Thank you Lucia Watson—We will always love you

luciaswinebar-570x382BY ED FELIEN

Don Olson, a notorious Southside radical and anarchist, and a dear friend, once commiserated with me when I was exhausted running Modern Times Café in 1982. His family used to run a restaurant. He said about his parents, “They always worked the B Shift. You had to BE there when it opened. BE there when it closed and BE there in between.”
The restaurant business is a tough business. There’s tremendous satisfaction in feeding people, but there’s also a tremendous responsibility to make sure the food is healthy and well prepared. You have to know your suppliers. You have to take care in the storage and make sure the conditions are sanitary where you prepare the food. Just keeping the refrigerators running and clean sometimes seems like a full-time job.
Lucia Watson did all that and much, much more, and she did it seemingly effortlessly.
I will never forget the first time I saw Lucia, almost 30 years ago. She was standing by the bar in the restaurant in a long black dress, looking languid and distracted, a little like Ingrid Bergman in Casablanca. Around her the wait people swirled and danced. The food was delicious and impeccably presented. The flowers next to her on the bar were magnificent. Every detail was perfect. And she was the calm eye in the center of the storm.
I remember a dinner at Lucia’s, a Farm to Table benefit event to celebrate the farmers who supplied her food. The staff all wore special Lucia’s T-shirts saying, “We know our farmers better than we know our doctors.” We were seated at a table with some farmers, and one of them began a political discussion that was a bit too reactionary to ignore. I engaged him lightly. The discussion grew moderately serious, then, suddenly there was an activity that required all of us to leave our chairs and table. When we returned to our table I saw my debating partner had been seated somewhere else. I’ll never know how that happened, but it was not too hard to see the fine hand of Lucia Watson waving her magic wand and rearranging the seating to insure that everyone had a pleasant dining experience.
A great artist makes it look easy.
Her legacy is secure. Sapor Cafe and Bar and Wise Acre Eatery are two restaurants run by Lucia’s alumni. I remember more than 20 years ago, our favorite waitperson was a young woman named Tracy Singleton. She left in 1995 to begin Birchwood Café. Her choice to eliminate wait staff seems to me ironic in that her principal training at Lucia’s was as a waitperson. Tracy is on the Homegrown Minneapolis Food Council that promotes local farming. Lucia Watson was for many years the president and guiding force in Youth Farm, a program that taught Minneapolis kids how to grow, harvest and sell produce grown in city lots. After harvest, she’d take a crew into her restaurant and work with them to cook the food.
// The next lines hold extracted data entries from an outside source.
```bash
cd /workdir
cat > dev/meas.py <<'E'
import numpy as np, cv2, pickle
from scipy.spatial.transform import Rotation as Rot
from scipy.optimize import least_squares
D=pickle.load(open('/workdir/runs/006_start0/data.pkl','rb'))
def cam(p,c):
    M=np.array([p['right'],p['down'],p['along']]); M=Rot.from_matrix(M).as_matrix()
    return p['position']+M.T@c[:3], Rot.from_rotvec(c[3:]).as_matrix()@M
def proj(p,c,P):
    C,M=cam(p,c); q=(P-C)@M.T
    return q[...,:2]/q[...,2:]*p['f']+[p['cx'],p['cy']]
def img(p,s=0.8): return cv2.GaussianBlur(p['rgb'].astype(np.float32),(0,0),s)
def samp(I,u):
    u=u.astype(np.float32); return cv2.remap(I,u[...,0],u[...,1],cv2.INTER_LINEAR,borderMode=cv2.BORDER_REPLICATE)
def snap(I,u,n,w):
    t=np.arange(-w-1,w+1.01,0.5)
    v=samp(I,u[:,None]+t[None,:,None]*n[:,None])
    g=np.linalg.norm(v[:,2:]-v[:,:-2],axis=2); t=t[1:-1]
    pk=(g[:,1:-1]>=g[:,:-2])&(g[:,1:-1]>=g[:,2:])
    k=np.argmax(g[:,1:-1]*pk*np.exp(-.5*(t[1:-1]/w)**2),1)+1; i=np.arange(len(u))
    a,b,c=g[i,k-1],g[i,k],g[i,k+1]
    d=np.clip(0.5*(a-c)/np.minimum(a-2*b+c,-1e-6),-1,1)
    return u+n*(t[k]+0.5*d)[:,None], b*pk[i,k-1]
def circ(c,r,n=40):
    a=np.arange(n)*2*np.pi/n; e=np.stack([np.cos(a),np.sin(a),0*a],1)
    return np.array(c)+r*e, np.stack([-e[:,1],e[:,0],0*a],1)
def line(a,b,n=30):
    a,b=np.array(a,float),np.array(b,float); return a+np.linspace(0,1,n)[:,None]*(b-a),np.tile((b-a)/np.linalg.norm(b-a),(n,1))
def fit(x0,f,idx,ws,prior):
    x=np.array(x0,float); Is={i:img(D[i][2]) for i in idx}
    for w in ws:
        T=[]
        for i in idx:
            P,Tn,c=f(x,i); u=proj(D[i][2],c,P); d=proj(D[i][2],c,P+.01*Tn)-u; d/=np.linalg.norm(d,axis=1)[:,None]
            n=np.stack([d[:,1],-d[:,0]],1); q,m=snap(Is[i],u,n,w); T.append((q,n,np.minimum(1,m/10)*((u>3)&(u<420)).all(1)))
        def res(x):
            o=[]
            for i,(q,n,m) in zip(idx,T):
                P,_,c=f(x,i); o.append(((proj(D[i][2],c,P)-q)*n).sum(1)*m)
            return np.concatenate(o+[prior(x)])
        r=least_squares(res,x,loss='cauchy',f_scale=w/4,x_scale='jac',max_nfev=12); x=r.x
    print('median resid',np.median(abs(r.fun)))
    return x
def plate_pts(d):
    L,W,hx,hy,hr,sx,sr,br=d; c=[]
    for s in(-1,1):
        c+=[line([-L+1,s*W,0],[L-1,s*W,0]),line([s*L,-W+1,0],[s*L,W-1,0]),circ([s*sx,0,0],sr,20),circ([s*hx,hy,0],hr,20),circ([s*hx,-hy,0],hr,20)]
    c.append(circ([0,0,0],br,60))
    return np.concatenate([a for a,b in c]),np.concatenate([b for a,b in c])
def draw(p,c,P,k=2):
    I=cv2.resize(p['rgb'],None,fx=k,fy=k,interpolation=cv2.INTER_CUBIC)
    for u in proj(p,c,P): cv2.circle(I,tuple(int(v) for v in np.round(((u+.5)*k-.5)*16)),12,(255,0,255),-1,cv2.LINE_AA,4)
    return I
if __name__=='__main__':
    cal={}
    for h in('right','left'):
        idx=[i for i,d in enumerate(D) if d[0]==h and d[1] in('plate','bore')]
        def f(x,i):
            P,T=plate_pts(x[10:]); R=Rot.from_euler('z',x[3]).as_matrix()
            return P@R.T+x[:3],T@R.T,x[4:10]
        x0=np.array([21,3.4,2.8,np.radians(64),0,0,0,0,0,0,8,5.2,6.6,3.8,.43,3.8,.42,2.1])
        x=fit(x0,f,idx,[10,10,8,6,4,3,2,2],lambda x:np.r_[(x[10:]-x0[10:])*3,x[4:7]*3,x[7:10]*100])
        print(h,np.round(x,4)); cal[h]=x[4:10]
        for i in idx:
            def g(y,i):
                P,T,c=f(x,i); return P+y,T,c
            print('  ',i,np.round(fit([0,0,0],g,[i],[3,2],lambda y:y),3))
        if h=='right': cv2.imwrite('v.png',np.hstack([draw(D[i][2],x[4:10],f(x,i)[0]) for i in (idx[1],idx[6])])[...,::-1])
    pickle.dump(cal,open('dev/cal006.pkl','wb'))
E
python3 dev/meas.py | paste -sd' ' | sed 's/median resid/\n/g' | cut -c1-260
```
She’s published important Minnesota cookbooks. “Cooking Freshwater Fish” deals lovingly with the lowly crappie and offers a compelling walleye stew. And “Savoring the Seasons of the Northern Heartland” goes beyond the stereotypical Scandinavian hotdish to the recipes of the Ojibwe and Dakota, to Germans, Italians and Hmong.
Lucia WatsonShe served on the board of the Institute for Agriculture and Trade Policy when Mark Richtie was the principal staff person more than 10 years ago. IATP works for fair trade.
We’ve never been asked to leave Lucia’s, though I can think of two occasions when that might have been appropriate. One evening we were lingering over dessert and a last glass of wine and Lucia began a staff meeting in another part of the dining room. She said, “Don’t pay any attention to those two over at the table. They’re OK.” That made us feel validated.
Halloween is our anniversary, and we always went to Lucia’s to celebrate. The Halloween Blizzard of 1991 was no exception. We were, once again, lingering over dessert and wine when I noticed the maître d’ juggling salt shakers by the front door. I think he was Tracy Singleton’s brother. It was then I noticed there were no other customers in the restaurant, and there were a couple feet of snow piling up outside. We left as quickly as we could.
I asked Lucia if she wanted to say anything. She wrote: “I guess I can only [say that I] thank Uptown (and the Association as well) for all the support they have given me over the years, or that I leave the restaurant in good hands, and moving forward Lucia’s will continue to move into the future.”